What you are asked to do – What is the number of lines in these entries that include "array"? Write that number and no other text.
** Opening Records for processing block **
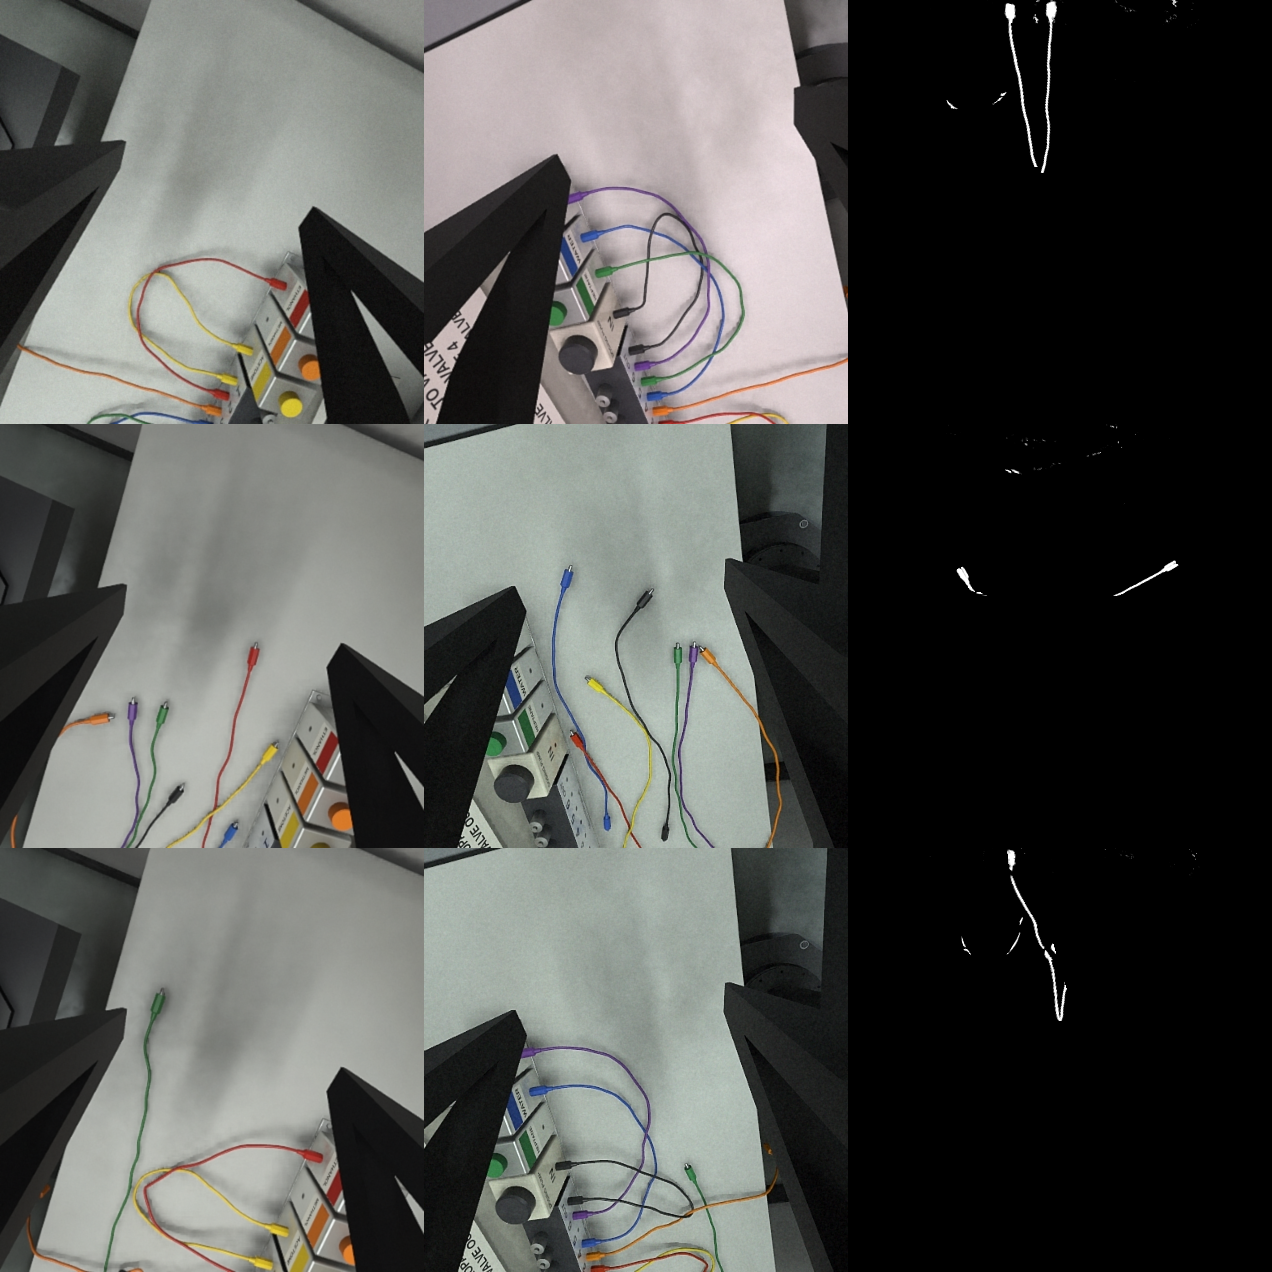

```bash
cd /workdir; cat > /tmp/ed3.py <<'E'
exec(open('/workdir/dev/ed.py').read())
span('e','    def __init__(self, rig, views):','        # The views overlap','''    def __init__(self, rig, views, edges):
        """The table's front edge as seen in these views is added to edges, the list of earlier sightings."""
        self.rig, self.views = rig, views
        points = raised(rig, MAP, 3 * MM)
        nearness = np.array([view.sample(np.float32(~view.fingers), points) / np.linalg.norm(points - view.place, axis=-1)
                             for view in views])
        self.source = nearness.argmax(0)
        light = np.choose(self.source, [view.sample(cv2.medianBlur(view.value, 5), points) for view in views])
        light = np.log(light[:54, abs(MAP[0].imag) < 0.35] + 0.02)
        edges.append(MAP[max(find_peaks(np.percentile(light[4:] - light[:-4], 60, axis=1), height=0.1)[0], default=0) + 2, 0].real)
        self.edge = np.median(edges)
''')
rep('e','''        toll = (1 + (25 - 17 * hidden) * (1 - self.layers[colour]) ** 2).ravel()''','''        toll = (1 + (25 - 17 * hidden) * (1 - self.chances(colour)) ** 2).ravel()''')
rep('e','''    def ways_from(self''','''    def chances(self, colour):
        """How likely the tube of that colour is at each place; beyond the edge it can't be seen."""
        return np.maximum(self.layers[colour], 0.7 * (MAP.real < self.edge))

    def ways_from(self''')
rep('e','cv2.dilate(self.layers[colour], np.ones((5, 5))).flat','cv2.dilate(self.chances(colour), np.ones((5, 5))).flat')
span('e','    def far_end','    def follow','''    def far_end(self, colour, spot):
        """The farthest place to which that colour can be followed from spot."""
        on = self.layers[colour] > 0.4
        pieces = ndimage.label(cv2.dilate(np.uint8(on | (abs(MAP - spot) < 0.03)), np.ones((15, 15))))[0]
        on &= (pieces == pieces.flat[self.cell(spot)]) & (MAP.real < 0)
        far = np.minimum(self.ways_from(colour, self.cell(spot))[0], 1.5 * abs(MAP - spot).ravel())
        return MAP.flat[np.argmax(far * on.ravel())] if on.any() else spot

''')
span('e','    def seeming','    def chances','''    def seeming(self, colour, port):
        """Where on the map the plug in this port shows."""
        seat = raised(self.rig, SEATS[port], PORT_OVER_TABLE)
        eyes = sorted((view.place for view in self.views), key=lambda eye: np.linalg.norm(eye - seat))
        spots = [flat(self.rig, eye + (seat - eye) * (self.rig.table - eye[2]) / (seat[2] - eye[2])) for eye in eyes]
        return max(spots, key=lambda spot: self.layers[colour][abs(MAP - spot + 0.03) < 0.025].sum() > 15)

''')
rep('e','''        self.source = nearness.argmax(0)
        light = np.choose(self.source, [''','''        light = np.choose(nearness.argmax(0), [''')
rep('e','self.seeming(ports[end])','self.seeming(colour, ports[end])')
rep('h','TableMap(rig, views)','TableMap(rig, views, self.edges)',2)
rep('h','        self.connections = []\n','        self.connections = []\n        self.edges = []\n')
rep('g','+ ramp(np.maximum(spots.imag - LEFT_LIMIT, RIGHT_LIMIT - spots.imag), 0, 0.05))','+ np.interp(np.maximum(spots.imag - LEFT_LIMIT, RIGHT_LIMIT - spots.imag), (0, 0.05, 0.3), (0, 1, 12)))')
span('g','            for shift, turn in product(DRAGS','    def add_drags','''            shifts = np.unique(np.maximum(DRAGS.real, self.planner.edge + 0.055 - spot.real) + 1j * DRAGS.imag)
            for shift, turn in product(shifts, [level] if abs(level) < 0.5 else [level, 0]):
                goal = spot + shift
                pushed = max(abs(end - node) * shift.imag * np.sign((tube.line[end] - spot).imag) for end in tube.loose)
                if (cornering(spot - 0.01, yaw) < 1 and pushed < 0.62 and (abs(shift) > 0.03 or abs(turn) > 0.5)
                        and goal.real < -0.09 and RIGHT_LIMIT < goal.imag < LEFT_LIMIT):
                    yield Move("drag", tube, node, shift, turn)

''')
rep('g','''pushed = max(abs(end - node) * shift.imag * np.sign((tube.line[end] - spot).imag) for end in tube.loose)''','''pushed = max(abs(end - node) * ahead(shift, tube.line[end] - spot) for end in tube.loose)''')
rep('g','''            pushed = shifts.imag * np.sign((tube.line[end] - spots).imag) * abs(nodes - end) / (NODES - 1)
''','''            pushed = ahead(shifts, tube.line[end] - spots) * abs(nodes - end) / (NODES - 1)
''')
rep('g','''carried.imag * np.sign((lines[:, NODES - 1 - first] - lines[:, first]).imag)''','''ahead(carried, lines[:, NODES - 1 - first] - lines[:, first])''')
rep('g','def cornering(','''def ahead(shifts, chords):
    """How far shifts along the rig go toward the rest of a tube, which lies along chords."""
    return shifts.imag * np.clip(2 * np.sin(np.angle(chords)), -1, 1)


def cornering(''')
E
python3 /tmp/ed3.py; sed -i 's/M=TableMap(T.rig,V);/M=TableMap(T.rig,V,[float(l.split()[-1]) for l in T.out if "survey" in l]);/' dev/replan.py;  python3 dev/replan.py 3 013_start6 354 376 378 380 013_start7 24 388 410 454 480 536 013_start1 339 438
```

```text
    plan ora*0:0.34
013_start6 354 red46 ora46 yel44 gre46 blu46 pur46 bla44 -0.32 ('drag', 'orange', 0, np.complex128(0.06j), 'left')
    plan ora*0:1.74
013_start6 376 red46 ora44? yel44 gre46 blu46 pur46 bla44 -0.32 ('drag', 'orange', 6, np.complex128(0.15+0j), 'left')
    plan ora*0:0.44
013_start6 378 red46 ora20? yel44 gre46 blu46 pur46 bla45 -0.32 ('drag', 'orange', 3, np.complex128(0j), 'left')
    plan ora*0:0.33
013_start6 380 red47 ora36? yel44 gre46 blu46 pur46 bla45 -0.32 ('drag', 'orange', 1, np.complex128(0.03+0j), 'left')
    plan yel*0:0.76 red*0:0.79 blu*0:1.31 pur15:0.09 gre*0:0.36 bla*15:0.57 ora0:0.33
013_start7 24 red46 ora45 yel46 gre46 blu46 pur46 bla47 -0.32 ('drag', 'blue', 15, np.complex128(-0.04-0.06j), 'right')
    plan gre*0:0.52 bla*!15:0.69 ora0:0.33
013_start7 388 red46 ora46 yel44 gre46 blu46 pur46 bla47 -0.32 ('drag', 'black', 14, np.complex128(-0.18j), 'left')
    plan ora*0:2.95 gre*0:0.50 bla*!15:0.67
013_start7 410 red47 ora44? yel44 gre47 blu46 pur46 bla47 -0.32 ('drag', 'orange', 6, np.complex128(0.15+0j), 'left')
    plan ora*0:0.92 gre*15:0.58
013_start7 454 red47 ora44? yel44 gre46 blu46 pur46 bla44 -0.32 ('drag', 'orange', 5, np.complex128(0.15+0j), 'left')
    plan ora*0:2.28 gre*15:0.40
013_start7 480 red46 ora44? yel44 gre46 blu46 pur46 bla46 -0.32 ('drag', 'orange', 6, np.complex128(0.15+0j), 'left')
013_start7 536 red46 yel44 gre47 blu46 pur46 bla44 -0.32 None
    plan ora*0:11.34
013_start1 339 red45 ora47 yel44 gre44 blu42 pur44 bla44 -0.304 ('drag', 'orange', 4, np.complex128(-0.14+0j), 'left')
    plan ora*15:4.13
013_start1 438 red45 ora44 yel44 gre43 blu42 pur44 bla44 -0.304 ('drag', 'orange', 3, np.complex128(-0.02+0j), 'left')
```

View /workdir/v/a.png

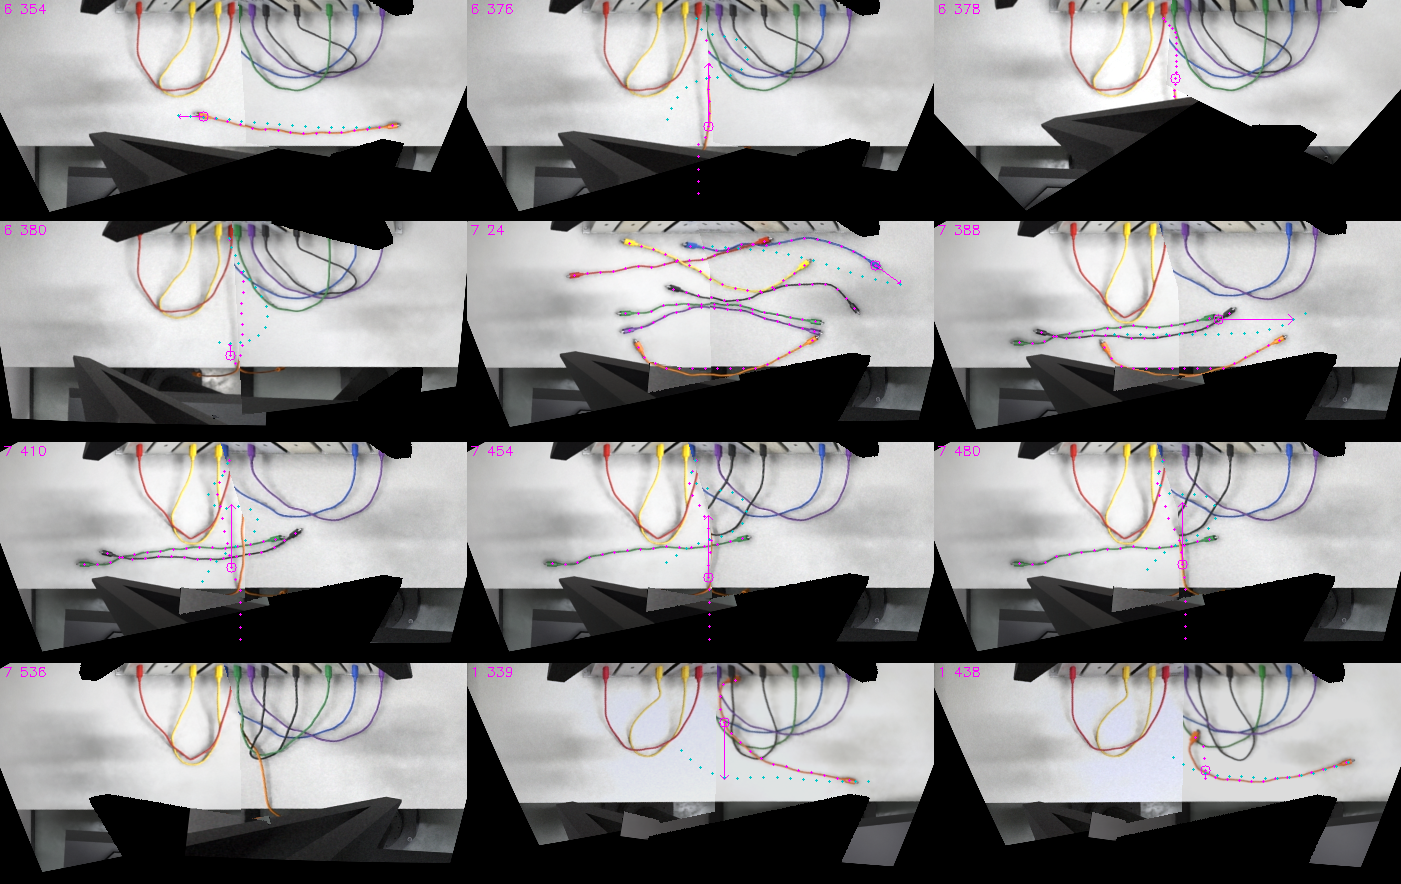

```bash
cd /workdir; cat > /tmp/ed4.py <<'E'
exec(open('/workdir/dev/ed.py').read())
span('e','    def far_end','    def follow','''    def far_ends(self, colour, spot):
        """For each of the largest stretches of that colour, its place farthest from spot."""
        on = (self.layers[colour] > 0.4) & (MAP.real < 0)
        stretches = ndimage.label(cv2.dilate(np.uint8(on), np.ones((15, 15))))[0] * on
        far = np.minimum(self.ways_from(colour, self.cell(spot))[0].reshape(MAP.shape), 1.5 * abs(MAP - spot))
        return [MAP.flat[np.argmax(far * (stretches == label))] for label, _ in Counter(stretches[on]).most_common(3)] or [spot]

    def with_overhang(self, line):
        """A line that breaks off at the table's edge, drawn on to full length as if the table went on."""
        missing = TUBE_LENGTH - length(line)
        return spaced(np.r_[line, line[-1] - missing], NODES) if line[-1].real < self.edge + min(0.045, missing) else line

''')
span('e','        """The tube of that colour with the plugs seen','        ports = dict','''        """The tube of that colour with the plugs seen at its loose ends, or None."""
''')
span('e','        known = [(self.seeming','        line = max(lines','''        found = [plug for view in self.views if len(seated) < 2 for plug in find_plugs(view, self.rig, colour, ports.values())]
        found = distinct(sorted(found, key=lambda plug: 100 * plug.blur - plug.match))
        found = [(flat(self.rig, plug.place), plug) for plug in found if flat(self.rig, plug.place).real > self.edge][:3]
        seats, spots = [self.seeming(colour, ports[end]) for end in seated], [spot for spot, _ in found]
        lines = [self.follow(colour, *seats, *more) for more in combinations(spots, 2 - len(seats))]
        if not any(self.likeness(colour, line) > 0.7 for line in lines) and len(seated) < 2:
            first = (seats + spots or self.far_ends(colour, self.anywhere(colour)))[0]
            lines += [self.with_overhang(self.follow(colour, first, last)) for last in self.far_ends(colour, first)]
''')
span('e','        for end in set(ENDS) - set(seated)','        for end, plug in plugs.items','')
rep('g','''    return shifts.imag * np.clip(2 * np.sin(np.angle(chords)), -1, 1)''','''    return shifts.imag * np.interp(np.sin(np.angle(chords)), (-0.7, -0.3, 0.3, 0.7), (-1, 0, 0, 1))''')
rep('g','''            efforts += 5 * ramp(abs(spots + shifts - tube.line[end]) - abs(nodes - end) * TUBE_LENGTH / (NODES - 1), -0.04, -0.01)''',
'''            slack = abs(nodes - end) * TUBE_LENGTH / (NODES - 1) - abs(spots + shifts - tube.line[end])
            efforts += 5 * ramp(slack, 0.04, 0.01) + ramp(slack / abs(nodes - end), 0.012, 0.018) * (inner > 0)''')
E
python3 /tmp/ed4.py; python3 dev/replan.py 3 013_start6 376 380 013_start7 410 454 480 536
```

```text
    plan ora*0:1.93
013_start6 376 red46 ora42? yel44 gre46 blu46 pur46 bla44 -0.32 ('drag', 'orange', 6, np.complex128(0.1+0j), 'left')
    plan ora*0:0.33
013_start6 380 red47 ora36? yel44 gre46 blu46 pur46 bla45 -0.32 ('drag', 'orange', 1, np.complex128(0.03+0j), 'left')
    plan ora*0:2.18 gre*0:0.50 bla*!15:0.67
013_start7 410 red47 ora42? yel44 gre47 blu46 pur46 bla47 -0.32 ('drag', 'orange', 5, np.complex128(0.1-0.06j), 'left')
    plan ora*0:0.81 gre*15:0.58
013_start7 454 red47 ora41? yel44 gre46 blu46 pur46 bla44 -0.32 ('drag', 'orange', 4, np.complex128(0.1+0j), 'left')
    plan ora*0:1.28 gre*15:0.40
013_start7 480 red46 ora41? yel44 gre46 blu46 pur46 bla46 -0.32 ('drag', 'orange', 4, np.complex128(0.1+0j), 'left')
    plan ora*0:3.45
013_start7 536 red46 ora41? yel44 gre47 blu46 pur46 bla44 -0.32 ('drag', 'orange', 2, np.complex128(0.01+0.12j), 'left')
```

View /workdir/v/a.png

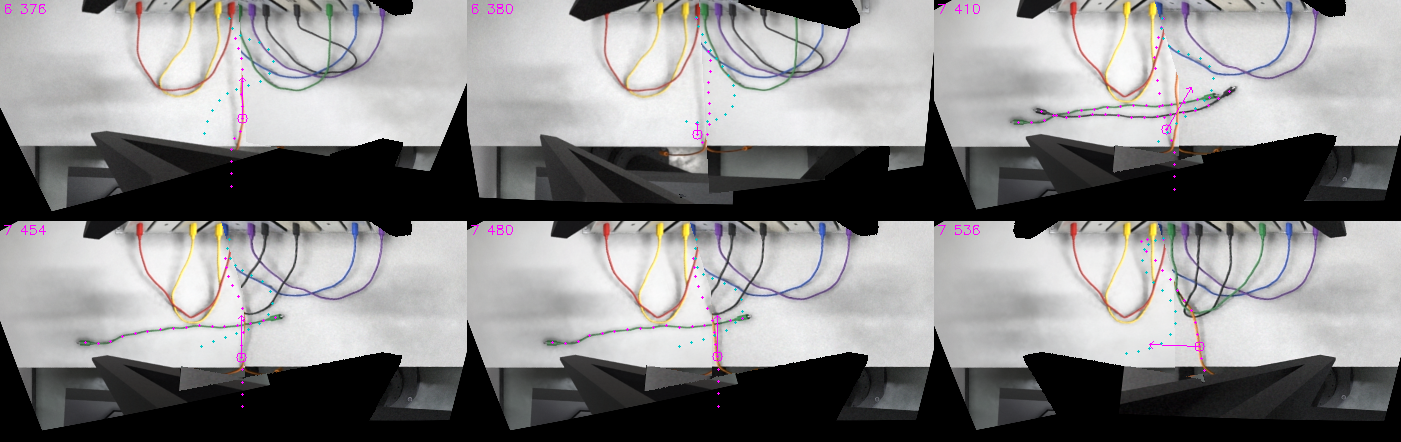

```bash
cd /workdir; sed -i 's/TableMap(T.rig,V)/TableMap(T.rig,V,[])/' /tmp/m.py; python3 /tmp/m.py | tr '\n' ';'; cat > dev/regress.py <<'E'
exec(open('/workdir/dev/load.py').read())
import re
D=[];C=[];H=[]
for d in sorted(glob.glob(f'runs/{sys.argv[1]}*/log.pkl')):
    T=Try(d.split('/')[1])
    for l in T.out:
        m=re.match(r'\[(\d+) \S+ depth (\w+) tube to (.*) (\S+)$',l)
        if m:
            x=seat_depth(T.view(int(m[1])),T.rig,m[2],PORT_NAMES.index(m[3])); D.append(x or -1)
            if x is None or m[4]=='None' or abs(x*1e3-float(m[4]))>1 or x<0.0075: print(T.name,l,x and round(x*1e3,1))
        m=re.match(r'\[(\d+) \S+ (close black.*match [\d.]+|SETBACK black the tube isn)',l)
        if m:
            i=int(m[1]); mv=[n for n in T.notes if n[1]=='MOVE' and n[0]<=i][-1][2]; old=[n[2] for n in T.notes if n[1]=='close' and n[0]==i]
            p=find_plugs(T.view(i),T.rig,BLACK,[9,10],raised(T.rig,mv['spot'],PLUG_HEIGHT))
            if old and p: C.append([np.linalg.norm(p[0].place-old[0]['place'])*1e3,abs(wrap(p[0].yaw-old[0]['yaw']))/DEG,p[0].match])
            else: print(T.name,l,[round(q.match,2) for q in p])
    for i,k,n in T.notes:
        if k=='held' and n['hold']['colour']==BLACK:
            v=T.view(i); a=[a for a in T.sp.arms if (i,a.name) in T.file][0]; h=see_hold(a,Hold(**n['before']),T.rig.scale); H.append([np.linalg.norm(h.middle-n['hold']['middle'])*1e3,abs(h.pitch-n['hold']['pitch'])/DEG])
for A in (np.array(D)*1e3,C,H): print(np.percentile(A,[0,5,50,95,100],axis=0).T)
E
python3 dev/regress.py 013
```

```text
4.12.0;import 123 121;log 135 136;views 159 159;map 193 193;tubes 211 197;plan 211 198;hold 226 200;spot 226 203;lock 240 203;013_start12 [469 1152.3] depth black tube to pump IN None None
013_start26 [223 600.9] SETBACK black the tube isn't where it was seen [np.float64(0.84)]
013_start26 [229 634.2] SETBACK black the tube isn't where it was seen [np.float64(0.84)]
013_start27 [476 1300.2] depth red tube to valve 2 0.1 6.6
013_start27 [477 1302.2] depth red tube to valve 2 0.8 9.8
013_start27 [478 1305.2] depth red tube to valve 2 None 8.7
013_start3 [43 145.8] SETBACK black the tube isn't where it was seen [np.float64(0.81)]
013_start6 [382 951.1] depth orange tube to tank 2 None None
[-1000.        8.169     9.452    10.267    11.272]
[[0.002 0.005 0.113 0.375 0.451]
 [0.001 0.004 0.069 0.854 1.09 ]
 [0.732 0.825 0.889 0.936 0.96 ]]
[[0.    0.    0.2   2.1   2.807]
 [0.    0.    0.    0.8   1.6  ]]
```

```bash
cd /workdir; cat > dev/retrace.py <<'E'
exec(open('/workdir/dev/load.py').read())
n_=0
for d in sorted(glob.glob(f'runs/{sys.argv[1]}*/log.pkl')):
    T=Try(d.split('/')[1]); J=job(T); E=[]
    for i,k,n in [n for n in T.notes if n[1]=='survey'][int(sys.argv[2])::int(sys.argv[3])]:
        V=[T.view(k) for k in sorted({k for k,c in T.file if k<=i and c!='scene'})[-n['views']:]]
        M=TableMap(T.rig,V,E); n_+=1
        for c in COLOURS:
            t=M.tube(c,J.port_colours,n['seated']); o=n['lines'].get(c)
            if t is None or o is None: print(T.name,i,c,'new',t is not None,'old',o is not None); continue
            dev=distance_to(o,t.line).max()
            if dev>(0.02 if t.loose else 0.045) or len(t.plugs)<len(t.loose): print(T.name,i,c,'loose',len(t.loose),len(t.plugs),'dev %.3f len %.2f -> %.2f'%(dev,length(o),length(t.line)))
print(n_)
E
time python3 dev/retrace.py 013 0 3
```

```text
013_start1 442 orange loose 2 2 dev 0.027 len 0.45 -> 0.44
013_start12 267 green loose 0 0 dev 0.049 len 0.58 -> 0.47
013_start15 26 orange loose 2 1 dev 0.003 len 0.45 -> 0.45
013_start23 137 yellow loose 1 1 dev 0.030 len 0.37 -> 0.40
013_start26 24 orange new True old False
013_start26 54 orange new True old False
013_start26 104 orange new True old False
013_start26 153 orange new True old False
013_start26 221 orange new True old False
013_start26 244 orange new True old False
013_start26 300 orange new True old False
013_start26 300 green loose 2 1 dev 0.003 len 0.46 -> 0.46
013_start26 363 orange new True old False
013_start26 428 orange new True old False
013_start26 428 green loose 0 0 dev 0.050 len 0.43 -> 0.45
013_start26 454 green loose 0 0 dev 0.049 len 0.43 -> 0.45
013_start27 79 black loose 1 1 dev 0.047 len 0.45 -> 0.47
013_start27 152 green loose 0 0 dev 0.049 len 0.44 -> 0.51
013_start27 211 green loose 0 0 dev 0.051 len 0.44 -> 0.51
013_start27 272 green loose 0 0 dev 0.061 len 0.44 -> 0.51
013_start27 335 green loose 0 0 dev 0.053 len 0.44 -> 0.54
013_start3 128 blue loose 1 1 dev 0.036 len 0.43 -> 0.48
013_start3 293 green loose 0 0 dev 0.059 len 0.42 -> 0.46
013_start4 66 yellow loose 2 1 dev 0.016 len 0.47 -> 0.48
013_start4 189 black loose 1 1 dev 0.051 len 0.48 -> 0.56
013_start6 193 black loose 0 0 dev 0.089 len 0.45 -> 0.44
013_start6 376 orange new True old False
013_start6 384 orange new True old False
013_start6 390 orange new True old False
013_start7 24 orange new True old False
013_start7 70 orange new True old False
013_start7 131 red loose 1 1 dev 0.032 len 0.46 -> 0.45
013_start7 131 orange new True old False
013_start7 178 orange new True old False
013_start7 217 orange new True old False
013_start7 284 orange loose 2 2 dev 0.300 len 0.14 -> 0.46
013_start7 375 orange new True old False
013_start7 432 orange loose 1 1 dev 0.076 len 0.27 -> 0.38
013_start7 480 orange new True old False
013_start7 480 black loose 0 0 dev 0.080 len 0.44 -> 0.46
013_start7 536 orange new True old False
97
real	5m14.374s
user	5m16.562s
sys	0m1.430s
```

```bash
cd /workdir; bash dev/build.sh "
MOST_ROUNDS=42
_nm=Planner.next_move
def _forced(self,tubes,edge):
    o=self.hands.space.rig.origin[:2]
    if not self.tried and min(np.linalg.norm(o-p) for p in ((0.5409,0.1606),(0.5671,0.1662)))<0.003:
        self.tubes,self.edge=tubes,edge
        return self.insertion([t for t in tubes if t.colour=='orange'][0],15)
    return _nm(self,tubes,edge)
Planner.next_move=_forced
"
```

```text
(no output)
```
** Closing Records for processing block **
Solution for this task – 2